Photo by Thomas Hammond
Cameron Sabin slips his canoe down Cedar Creek, leading a group of intrepid paddlers on an early morning trip through Congaree National Park. They float past towering oaks, majestic tupelos and ancient water cypresses with their distinctive knobby knees.
A barred owl looks down curiously from its perch. A blue heron hunts silently in the shallows. And a brown spider, as big as your hand, works diligently on its web.
Sabin has seen all the postings from would-be travel influencers on YouTube, shutterbugs on Instagram and disgruntled reviewers on Yelp—Congaree National Park is one of the nation’s worst. He shakes his head and says, “They’re just not looking hard enough.”
The park’s reputation bubbled up from the depths of the internet and spread like a flood across social media.
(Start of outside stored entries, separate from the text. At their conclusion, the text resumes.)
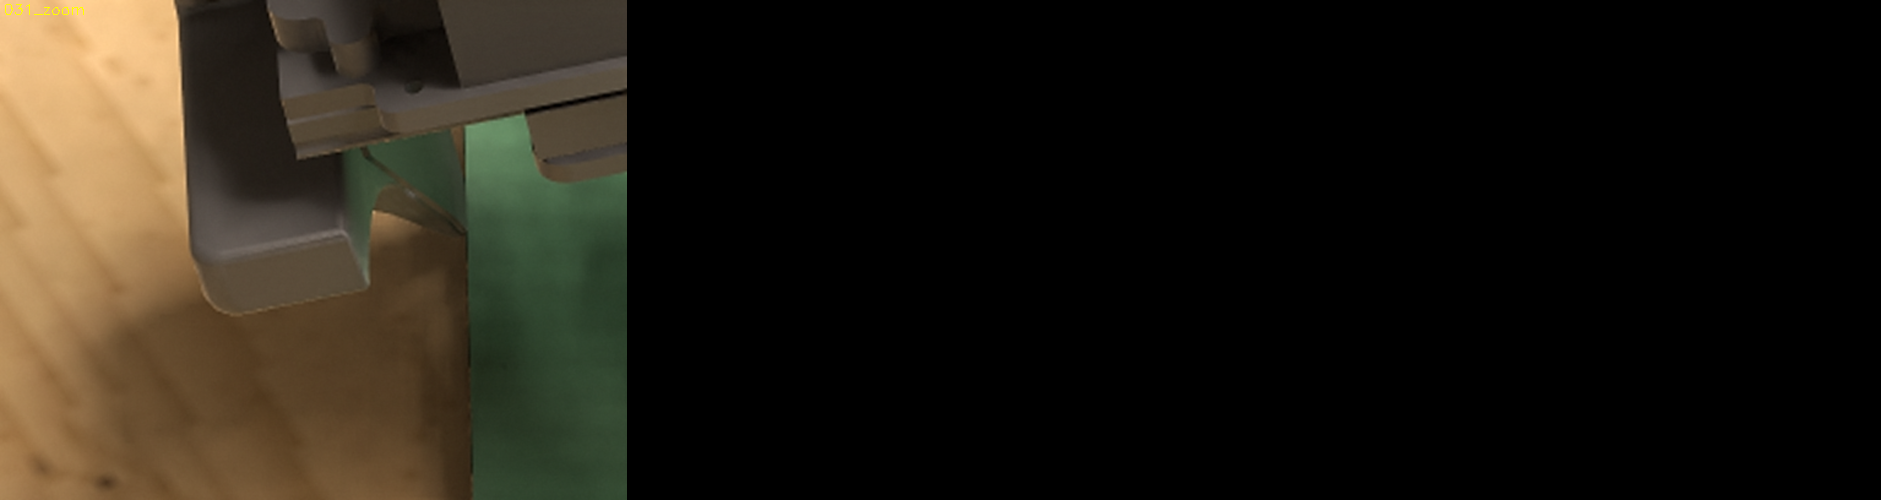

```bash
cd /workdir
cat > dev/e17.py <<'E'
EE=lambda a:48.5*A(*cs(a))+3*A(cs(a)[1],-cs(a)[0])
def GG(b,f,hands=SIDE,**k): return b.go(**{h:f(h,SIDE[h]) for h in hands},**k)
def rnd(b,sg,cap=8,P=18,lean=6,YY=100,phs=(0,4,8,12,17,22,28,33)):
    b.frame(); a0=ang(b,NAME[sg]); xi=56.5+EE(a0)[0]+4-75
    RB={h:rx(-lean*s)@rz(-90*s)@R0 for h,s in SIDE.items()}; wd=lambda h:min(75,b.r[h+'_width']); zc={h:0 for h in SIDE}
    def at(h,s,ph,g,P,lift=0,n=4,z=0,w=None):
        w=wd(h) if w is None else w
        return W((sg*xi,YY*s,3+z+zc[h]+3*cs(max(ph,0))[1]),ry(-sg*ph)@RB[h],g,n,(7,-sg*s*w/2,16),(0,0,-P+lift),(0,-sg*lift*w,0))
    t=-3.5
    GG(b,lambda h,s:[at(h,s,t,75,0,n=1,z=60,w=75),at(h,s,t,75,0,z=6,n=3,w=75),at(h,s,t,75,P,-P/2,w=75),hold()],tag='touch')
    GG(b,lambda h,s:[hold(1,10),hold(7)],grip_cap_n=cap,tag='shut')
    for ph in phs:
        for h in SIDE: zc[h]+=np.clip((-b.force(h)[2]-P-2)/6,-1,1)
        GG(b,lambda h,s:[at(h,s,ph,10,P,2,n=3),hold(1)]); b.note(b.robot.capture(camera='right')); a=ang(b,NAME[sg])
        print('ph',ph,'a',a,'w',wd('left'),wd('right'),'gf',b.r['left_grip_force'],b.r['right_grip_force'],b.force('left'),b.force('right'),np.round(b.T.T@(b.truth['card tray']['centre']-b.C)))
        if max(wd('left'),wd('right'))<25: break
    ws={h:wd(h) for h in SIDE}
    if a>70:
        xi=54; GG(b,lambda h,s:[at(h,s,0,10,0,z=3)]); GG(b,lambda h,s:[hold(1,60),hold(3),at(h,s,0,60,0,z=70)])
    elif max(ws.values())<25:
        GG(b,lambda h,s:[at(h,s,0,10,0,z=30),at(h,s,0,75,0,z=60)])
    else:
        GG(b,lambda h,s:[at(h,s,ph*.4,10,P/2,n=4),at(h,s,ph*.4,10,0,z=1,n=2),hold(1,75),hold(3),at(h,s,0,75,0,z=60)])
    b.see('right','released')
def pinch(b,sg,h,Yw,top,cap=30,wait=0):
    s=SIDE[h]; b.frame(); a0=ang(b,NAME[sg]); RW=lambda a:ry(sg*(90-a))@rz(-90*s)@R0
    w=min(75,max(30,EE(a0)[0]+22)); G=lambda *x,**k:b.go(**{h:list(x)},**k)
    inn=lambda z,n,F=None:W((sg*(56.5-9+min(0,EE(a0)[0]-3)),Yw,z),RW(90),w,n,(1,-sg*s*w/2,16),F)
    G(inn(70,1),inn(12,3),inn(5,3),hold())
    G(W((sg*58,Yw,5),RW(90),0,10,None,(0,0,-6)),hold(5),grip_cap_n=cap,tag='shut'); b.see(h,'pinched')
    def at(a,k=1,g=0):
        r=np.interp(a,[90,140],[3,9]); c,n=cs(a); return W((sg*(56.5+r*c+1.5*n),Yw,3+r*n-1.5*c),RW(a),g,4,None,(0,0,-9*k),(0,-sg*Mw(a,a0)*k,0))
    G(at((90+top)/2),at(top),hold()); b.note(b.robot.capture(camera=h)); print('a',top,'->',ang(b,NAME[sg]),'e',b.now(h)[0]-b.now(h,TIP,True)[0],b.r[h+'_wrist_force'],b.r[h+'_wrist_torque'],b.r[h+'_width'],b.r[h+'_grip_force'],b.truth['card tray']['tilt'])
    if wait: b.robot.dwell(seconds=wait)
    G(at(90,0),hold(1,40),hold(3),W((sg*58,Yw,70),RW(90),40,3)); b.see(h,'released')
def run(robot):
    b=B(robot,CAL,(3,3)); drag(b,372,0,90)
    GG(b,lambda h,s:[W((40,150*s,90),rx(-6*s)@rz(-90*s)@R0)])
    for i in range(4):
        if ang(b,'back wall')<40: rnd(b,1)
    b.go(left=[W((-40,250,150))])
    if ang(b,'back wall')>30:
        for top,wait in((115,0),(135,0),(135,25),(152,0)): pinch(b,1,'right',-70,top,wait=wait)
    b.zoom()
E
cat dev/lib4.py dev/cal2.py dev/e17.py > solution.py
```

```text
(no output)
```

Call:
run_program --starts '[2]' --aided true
The complaints are many: There’s nowhere to park an RV. The park is dang hot in the summertime. It’s easy to get lost on often-flooded trails. It’s filled with spiders and snakes. And sometimes it’s so thick with bugs that the “mosquito meter” at the visitor center springs from “all clear” to “war zone.”
“A hellscape,” wrote one traumatized visitor. “There were literally spiders everywhere! One of the most terrifying experiences of my life.”
The complaints are justified, Sabin says. But what did you expect from a swamp in South Carolina?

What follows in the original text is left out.